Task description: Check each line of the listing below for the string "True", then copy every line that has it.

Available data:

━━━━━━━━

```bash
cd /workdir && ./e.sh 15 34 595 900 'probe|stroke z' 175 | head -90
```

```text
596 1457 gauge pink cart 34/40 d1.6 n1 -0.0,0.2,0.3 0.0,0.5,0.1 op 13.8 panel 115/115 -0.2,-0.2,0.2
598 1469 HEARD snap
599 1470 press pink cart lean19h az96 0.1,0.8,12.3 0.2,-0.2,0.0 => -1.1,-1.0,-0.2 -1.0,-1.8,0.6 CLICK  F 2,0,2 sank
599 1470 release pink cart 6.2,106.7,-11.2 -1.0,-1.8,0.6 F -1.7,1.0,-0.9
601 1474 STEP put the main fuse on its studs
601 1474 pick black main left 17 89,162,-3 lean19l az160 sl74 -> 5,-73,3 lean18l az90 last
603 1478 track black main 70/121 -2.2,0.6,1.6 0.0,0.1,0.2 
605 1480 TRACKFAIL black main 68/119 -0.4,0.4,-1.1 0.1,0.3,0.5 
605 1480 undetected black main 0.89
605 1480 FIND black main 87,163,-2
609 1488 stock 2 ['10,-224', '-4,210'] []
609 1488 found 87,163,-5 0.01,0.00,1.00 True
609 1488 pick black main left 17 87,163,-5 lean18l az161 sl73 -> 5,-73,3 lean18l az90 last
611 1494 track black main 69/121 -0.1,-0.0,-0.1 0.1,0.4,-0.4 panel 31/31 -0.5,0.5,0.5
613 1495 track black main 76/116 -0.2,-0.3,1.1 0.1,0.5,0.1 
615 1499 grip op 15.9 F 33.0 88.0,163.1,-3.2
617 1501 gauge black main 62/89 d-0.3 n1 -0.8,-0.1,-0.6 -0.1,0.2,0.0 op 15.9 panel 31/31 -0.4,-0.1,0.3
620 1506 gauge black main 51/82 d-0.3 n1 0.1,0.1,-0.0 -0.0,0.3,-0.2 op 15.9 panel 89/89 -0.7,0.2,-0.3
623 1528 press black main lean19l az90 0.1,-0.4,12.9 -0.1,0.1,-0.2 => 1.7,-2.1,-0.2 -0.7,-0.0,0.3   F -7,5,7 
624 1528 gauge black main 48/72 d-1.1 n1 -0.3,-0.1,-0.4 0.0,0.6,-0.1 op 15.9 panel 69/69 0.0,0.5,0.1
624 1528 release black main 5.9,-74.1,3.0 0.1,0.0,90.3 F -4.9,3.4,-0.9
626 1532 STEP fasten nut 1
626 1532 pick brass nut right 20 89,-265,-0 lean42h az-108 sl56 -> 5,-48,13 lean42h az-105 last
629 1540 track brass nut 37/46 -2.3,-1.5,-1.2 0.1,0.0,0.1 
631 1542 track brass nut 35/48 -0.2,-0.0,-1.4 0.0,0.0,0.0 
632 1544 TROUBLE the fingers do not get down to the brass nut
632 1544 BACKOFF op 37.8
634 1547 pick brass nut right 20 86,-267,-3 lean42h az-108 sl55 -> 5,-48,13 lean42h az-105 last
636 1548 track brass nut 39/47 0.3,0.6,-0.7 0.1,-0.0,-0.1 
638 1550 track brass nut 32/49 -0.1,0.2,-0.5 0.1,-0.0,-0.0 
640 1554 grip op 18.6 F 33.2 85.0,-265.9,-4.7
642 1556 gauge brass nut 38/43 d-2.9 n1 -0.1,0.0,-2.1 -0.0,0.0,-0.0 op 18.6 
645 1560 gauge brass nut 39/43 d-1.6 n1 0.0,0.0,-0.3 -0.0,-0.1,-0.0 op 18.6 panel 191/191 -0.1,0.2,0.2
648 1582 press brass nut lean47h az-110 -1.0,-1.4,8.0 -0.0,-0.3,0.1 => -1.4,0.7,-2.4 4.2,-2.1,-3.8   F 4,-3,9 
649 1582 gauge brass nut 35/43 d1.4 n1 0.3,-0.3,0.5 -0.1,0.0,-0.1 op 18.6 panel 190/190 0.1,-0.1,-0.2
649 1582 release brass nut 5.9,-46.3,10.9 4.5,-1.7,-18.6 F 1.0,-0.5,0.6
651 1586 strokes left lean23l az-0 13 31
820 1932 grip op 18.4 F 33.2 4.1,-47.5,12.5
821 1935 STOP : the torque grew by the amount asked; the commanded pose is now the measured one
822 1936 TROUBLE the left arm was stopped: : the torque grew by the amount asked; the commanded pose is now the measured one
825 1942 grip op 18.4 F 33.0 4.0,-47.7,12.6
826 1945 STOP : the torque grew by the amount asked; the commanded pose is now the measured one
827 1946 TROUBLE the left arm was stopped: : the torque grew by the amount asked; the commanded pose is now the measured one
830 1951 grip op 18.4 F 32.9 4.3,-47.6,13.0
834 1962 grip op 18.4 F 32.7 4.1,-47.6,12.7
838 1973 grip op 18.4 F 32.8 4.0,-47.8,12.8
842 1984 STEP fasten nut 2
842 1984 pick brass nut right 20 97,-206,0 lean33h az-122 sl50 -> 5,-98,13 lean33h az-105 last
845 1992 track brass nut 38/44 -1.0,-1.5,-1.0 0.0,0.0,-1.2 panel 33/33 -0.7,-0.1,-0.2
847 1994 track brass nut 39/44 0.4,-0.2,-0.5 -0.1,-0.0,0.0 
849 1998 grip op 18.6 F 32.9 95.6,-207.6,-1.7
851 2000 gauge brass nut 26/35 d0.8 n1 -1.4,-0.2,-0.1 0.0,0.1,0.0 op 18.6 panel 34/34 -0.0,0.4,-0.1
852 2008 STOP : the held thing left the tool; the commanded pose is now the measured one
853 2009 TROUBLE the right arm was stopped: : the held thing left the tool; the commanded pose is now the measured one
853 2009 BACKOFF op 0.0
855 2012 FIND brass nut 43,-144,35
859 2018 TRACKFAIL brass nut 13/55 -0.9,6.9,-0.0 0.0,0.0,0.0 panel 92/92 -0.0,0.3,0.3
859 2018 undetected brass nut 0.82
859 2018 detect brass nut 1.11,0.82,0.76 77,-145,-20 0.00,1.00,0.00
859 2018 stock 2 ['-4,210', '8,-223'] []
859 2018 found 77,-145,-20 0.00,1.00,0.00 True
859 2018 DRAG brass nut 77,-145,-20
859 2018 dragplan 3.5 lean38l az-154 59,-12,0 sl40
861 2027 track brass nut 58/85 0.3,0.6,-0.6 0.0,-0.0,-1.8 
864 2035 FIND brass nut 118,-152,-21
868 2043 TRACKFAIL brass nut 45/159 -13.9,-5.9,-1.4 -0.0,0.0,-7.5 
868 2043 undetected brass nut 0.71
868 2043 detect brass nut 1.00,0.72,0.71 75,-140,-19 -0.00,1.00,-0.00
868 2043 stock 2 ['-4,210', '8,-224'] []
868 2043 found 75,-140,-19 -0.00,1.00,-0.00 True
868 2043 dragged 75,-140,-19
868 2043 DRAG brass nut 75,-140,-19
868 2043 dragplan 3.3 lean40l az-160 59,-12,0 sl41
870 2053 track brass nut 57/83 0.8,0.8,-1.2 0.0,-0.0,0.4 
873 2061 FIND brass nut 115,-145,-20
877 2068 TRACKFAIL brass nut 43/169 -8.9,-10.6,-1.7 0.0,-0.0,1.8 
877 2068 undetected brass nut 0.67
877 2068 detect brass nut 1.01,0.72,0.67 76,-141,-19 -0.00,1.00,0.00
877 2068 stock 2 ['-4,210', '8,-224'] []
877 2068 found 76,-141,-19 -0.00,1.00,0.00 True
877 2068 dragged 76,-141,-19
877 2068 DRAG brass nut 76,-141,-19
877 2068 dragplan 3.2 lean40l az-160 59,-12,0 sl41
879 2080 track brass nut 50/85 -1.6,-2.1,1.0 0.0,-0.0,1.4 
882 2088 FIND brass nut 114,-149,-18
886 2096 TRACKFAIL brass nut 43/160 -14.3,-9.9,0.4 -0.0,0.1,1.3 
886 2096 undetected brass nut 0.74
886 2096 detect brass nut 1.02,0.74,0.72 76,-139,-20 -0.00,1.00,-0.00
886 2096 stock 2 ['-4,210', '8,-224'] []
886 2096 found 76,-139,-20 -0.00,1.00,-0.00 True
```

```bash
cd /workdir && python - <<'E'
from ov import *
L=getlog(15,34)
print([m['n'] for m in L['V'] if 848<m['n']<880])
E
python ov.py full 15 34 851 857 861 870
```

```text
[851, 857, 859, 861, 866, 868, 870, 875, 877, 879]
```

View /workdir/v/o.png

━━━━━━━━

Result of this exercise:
609 1488 found 87,163,-5 0.01,0.00,1.00 True
859 2018 found 77,-145,-20 0.00,1.00,0.00 True
868 2043 found 75,-140,-19 -0.00,1.00,-0.00 True
877 2068 found 76,-141,-19 -0.00,1.00,0.00 True
886 2096 found 76,-139,-20 -0.00,1.00,-0.00 True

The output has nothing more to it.